Basic Immunology review Flashcards
3 cardinal features of acute inflammation
alterations in vasculature, structural changes in microvasculature, emigration of leukocytes to the site of injury
Features of chronic inflammation
active inflammation plus tissue destruction and repair. Autoimmunity is a major cause. See macrophages and lymphocyte predominance
Type I hypersensitivity: immune reactant, antigen, effector mechanis, example
IgE, soluable antigen, mast cell activation, allergic rhinitis, asthma, systemic anaphylaxis.
In words: free antigen binds to IgE on presensitized mast cells causing release of preformed histamine. There is an initial fast rxn (due to release of preformed mediators); delayed response is due to production of arachidonic acid metabolites.
Type II hypersensitivity: immune reactant, antigen, effector mechanis, example
IgG (or IgM). antigen: cell or matrix associated antigen causes complement and phagocytes and NK cells to attack. Example: some drug hypersensitivities, like penicillin
Or, Cell surface receptors. Effector mechanis is antibody altering signaling. seen in chronic uticaria
Type III hypersensitivity Rxn: immune reactant, antigen, effector mechanis, example
reactant: IgG, soluable antigen, causes complement and phagocytosis. Seen in serum sickness (immune complex formation and deposition that fixes complement and causes tissue damage) and Arthus rxn (ab-ag complexes in the skin).

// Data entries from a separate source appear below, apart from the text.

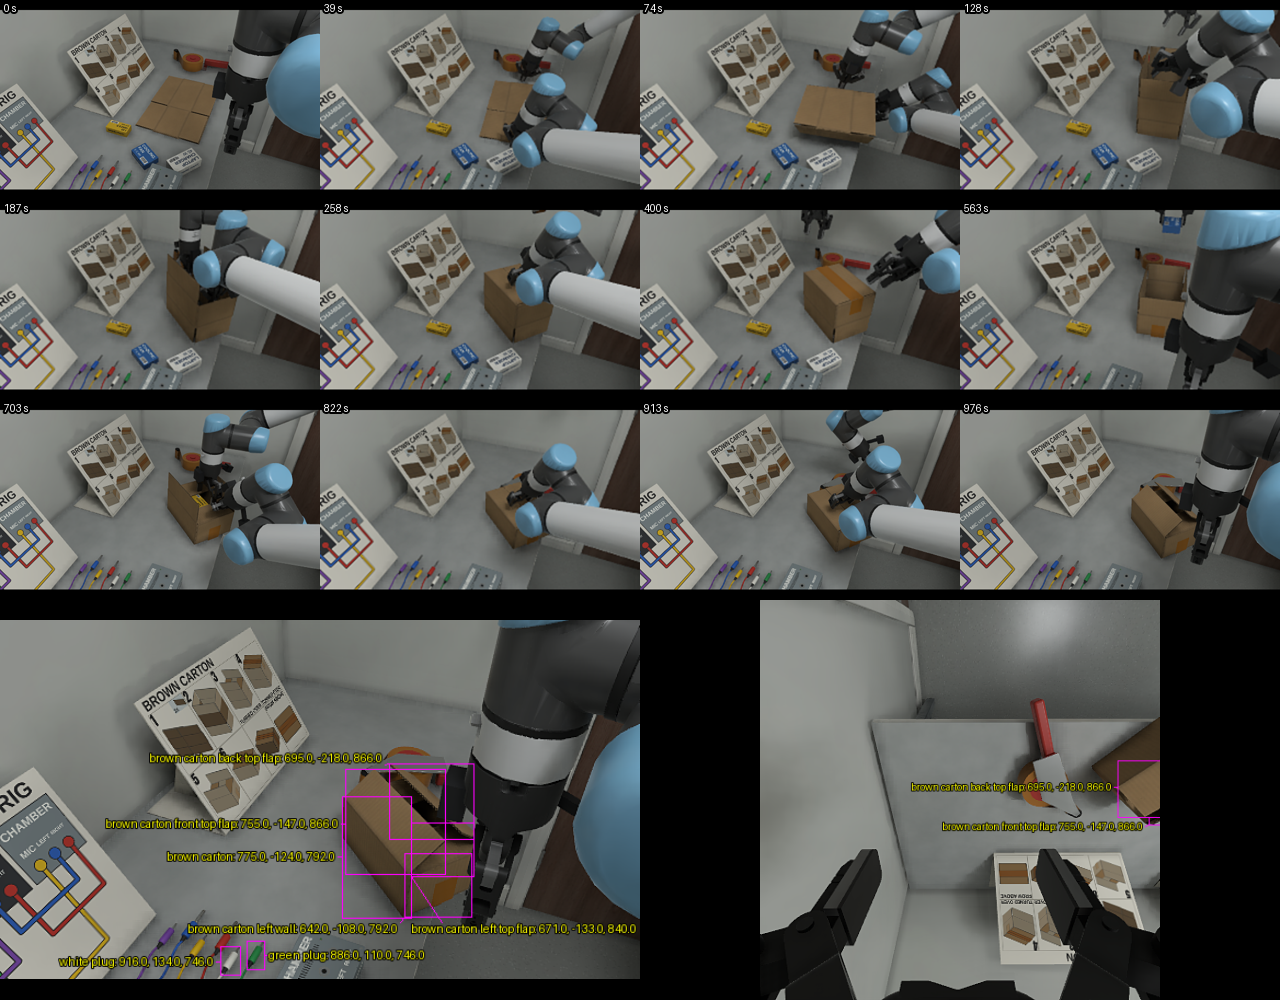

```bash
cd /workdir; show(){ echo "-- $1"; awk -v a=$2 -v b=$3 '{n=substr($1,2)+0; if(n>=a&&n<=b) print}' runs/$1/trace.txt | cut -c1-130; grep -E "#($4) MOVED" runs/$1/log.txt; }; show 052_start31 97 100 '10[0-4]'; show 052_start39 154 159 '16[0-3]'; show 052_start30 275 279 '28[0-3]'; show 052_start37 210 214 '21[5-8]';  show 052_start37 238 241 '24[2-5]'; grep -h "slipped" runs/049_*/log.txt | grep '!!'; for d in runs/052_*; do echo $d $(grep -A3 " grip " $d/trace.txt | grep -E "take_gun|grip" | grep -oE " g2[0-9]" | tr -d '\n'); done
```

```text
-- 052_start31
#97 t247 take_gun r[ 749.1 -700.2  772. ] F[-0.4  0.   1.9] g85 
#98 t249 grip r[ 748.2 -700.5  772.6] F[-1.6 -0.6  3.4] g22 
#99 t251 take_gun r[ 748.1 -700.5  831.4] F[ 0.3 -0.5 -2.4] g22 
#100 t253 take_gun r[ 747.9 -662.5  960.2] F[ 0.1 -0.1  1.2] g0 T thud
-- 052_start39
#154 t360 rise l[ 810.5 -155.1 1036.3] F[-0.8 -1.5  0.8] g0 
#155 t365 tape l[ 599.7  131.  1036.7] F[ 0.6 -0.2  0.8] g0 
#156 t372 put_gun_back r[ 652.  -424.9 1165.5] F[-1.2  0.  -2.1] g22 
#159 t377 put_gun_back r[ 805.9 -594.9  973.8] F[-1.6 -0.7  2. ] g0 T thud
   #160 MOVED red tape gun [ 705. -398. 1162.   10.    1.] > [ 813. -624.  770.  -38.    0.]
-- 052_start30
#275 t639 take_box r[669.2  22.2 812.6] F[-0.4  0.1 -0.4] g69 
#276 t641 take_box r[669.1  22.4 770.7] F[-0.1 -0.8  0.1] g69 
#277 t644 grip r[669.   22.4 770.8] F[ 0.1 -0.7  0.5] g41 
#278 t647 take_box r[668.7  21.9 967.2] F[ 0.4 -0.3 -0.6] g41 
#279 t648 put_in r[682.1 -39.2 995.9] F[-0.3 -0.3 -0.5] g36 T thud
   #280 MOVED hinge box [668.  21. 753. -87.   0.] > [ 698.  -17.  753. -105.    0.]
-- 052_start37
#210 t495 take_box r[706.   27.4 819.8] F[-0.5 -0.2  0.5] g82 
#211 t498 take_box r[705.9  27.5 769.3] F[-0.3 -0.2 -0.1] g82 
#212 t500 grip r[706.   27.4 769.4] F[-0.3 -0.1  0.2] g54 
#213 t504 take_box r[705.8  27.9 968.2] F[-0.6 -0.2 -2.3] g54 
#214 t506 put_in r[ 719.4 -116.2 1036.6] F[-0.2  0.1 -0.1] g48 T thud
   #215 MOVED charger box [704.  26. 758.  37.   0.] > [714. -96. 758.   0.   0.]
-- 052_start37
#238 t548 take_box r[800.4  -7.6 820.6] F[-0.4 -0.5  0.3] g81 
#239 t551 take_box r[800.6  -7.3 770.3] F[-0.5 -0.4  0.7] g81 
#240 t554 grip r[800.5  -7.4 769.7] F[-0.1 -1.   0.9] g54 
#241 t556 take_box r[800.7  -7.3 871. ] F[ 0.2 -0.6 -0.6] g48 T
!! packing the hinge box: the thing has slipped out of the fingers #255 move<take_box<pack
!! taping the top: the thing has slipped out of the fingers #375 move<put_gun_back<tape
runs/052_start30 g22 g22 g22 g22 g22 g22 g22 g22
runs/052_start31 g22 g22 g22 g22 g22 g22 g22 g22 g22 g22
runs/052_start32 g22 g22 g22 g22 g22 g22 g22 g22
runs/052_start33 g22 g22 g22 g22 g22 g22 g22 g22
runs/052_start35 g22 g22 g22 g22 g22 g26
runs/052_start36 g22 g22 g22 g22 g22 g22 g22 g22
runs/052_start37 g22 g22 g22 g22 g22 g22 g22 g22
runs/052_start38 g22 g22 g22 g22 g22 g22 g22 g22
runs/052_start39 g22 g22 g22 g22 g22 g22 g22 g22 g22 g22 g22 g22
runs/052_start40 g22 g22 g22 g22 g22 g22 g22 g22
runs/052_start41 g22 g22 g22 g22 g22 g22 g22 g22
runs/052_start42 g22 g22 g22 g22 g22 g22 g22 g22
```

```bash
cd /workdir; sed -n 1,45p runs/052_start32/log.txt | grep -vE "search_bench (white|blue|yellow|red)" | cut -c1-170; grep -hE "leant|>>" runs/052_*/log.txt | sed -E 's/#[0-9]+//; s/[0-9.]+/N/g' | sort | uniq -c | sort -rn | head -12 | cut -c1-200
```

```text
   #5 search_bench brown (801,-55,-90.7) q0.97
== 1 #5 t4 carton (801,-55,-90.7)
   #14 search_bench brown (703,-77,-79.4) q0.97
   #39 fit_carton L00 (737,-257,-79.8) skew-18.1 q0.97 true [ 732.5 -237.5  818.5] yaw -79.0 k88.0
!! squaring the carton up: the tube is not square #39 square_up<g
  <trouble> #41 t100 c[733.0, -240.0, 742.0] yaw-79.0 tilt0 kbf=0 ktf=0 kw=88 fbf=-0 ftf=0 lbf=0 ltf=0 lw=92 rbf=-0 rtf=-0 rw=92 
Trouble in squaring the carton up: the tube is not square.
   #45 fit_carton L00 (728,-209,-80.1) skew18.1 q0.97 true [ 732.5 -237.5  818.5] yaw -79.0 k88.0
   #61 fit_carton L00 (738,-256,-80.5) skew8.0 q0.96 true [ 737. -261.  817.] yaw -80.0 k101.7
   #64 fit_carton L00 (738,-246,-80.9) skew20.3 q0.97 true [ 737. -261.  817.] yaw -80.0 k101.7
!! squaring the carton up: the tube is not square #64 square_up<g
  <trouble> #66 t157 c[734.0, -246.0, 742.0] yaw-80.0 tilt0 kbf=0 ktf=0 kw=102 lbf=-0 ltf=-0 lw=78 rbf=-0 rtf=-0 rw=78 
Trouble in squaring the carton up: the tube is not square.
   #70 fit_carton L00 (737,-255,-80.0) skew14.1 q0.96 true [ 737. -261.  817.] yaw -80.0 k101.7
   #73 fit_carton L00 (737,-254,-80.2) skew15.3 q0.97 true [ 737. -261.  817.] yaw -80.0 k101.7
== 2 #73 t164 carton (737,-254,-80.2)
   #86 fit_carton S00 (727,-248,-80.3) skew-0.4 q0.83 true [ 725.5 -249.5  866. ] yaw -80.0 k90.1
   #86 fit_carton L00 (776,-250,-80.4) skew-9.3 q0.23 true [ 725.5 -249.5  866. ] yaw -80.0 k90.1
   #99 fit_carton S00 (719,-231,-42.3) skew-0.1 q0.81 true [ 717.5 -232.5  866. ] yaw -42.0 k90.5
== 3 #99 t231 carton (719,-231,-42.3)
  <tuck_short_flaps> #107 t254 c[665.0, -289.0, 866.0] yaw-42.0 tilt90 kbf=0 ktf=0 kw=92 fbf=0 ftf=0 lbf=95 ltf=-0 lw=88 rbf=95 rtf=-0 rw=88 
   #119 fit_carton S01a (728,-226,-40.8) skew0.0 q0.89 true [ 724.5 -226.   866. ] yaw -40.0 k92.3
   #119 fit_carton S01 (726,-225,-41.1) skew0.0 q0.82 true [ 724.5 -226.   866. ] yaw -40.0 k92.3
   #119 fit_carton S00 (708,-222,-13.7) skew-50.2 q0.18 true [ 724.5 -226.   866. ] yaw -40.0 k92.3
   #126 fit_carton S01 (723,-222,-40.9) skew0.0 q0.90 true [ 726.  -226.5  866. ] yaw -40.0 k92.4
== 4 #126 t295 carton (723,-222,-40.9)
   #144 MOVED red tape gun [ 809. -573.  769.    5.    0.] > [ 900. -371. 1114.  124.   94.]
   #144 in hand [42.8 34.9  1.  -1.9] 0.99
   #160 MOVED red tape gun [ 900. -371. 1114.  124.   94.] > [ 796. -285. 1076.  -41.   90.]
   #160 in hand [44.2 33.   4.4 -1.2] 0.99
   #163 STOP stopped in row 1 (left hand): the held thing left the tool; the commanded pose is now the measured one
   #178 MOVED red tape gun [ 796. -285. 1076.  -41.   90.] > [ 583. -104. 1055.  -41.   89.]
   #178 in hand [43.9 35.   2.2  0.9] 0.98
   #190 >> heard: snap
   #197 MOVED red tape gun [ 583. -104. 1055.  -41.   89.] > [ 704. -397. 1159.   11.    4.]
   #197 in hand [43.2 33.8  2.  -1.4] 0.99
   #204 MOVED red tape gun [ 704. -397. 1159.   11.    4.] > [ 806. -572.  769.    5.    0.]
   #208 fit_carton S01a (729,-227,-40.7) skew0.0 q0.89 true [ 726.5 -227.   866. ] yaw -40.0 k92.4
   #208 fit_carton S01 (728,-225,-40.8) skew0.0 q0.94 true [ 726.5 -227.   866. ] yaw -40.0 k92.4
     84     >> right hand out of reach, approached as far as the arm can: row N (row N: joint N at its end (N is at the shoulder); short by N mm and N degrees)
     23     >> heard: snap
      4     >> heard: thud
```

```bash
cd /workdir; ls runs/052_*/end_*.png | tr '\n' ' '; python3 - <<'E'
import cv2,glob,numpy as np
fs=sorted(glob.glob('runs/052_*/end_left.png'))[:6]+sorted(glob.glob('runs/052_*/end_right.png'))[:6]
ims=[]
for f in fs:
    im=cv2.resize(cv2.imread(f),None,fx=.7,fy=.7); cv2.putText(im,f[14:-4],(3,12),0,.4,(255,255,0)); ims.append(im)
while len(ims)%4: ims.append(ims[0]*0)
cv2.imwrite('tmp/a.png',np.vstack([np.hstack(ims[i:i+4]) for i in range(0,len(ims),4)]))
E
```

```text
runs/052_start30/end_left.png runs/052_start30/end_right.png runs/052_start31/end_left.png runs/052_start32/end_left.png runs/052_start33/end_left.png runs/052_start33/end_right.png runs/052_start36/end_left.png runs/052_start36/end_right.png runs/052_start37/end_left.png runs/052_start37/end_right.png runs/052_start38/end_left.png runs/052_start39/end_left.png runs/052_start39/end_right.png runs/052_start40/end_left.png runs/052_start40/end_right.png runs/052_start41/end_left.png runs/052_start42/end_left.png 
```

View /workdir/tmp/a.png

Type IV hypersensitivity: immune reactant, antigen, effector mechanis, example
Immune reactants are Th1, Th2, and CTL cells.
Th1 cells: soluble antigen, macrophage activation, contact dermatitis
Th2 cells: soluble antigen, eosinophil activation, chronic asthma and chronic allergic rhinits
CTL: cell-associated antigen, causes cytotoxicityk, contact dermatitis
Basic features of innate immunity: what does it recognize, time scale, cells/mechanisms, memory?
fixed microbial antigen patterns called PAMPs; fixed receptors, fast response (minutes), occurs first, uses macrophages, PMNs, mast cells and complement. no memory
Adaptive immunity: what does it recognize, time scale, cells/mechanisms, memory?
universe of variable antigens, diverse receptors, slow response, T and B lymphocytes, has memory
What help contributes to self-tolerance?
requirement of B cells for T cell help
requirement for costimulation in naive T cell cell activation
negative selection in the thymus and bone marrow
lack of lymphocyte access to some tissues
restriction of MHCII to a few professional cells
suppression of autoimmunity by regulatory T cells
induction of anergy in autoreactive B and T cells
Mechanisms for loss of self-tolerance
immunization with autoantigen
exposure to cross-reactive antigens
lack of normal regulation/suppression
How to B cells depend on T cells?
B cells bind soluable antigens, take them up, and then present the antigens to T cells. In order for a T cell to bind the B cell, it too must recognize part of the antigen. Then, the T cell’s CD40 ligand will stimulate the B cell CD40 receptor. Both signals of T cell support are needed for B cells to be activated.
How do T cells recognize antigen? Describe T cell activation.
in the context of MHC complexes.
MHC class I is present on all cells except RBCs. It is recgonized by CD8 positive cells (2 CD8 molecs per cell). MHC class I presentsendogenous synthesized antigens. genetic loci are HLA-A, HLA-B, and HLA-C.
MHC class II is present on professional antigen presenting cells. It is recognized by CD4 positive cells (one CD4 molec with 2 subunits). Loci are on HLA-DR, LHA-DP and HLA DQ.
T cells need a second signal (ex. stim of CD28)- signal 1 w/o signal 2 = T cell anergy
If a diseases is MHC linked, T cells must play some role.
What are the genetic associations with rheumatoid arthritis?
an inflammatory arthritis associated with MHC II (HLA DR4). We think this arthritis involves a molecular mimicry phenomenon on the T cell side: pathogen peptides cause T cell activation, but there are self-peptide mimics in the same HLA that are also targeted by activated T cells. Type II collagen may be that mimic peptide.
(There are 4 walls in a rheum)
spondyloarthropathies: genetic associations
associated with MHC I (HLA B27)
Th1 cells: secretion, function, inhibition. What do they bind?
Th1: secretes IFN-gamma. activate macrophages and cytotoxic T cells. Inhibited by IL-4 and IL10 from Th2 cells. macrophages release IL-12 to stimulate T cells to differentiate into Th1 cells- and Th1 cells stimulate macrophages via IFN-gamma.
binds MHC II on antigen presenting cells.